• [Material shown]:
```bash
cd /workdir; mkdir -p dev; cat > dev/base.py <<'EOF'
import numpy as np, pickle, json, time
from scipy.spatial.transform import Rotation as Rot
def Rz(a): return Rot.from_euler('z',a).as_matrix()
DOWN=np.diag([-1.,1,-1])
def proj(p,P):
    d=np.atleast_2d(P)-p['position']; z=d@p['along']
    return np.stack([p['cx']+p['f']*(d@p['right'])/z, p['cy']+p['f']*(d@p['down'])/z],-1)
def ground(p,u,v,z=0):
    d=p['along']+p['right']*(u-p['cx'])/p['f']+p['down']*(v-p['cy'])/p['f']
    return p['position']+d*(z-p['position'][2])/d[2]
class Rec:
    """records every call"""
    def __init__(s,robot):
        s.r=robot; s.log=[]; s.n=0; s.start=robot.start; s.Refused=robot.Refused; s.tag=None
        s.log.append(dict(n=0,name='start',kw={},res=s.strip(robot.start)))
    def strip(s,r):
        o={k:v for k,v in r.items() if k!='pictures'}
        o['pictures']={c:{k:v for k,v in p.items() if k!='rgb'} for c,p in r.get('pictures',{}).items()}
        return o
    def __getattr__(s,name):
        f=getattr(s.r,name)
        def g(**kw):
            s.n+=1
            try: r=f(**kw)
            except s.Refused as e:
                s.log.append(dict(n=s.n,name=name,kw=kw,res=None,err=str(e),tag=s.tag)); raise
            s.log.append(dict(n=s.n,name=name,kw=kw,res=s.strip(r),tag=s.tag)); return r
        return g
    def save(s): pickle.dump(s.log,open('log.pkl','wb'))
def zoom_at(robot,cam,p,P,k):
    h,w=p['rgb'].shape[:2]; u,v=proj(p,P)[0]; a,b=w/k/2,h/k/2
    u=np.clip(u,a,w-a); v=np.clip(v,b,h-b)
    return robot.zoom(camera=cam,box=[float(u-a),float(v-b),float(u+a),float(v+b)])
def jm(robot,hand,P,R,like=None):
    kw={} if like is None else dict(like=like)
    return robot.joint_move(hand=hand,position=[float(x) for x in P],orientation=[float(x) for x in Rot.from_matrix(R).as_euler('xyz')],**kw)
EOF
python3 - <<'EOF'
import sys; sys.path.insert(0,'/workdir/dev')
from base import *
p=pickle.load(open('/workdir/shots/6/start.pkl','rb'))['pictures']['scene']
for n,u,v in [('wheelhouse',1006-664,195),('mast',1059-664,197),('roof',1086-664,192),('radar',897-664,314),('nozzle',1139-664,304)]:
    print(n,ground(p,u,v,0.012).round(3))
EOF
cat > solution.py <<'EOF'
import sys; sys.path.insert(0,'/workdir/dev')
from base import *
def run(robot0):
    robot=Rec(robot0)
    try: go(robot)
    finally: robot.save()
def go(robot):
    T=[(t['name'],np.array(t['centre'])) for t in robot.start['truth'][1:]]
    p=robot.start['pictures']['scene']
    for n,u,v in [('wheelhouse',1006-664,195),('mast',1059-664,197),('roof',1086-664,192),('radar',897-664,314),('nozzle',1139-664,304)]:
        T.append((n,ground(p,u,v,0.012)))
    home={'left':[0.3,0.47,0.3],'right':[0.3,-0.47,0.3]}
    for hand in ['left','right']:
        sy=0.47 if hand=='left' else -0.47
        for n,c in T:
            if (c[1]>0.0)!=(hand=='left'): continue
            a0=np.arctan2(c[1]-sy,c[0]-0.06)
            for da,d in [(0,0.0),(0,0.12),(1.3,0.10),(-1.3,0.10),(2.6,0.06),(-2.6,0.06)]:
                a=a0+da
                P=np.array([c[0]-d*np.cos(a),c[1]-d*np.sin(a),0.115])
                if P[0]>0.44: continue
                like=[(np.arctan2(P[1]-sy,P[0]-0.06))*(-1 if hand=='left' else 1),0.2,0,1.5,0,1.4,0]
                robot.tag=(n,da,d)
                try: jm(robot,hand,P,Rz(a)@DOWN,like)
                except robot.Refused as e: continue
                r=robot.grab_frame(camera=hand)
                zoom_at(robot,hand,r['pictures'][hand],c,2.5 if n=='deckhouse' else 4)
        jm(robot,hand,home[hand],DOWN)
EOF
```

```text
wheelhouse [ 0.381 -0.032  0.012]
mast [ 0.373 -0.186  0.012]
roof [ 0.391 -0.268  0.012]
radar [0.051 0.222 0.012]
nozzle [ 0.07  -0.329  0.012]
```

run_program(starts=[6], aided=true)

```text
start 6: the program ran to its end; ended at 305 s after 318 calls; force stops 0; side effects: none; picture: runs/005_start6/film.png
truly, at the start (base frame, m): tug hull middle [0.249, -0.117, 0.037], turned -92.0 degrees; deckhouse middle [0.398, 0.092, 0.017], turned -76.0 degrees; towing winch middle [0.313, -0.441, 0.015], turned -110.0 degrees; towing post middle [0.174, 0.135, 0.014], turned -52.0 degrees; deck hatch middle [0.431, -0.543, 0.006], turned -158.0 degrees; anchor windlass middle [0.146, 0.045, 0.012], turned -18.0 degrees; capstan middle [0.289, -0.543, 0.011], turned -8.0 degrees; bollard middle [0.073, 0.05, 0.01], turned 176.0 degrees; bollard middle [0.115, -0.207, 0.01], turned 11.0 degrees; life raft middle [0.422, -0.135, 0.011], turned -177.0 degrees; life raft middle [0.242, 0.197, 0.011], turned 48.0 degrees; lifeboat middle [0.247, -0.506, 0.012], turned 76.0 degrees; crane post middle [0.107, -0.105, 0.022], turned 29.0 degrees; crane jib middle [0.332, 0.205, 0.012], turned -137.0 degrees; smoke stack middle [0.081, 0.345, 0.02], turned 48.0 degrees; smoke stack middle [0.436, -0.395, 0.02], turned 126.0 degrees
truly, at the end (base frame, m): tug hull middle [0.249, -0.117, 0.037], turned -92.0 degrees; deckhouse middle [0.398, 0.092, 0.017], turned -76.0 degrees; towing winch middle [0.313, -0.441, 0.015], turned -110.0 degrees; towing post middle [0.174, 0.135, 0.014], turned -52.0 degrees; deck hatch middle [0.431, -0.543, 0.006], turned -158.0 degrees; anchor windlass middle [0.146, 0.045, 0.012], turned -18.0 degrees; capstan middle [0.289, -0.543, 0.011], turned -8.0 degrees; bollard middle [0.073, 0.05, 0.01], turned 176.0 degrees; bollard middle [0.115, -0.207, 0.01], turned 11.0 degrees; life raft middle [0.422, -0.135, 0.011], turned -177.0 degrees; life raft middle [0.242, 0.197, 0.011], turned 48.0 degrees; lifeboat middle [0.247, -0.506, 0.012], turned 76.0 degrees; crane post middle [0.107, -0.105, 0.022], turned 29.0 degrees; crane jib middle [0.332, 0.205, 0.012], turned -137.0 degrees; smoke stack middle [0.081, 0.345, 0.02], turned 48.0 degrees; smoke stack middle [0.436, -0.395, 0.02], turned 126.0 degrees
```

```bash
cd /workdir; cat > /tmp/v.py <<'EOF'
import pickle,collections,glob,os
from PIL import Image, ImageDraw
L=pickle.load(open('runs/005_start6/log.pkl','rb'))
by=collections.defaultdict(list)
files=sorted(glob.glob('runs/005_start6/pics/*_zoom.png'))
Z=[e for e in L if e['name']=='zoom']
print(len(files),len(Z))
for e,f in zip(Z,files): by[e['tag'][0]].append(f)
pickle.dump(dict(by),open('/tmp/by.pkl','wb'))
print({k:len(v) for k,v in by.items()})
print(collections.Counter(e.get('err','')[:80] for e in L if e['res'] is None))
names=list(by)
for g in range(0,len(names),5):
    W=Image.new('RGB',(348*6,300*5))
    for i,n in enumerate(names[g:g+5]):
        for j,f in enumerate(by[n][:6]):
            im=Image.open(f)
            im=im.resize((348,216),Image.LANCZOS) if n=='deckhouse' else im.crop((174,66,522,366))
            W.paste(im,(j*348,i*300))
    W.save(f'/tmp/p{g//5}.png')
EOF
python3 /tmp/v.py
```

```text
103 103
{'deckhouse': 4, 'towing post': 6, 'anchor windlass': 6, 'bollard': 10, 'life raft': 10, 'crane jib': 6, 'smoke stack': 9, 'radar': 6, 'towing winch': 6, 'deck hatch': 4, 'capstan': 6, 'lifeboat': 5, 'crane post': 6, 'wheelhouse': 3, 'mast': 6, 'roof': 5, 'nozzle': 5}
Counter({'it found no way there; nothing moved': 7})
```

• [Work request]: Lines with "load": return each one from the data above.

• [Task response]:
p=pickle.load(open('/workdir/shots/6/start.pkl','rb'))['pictures']['scene']
L=pickle.load(open('runs/005_start6/log.pkl','rb'))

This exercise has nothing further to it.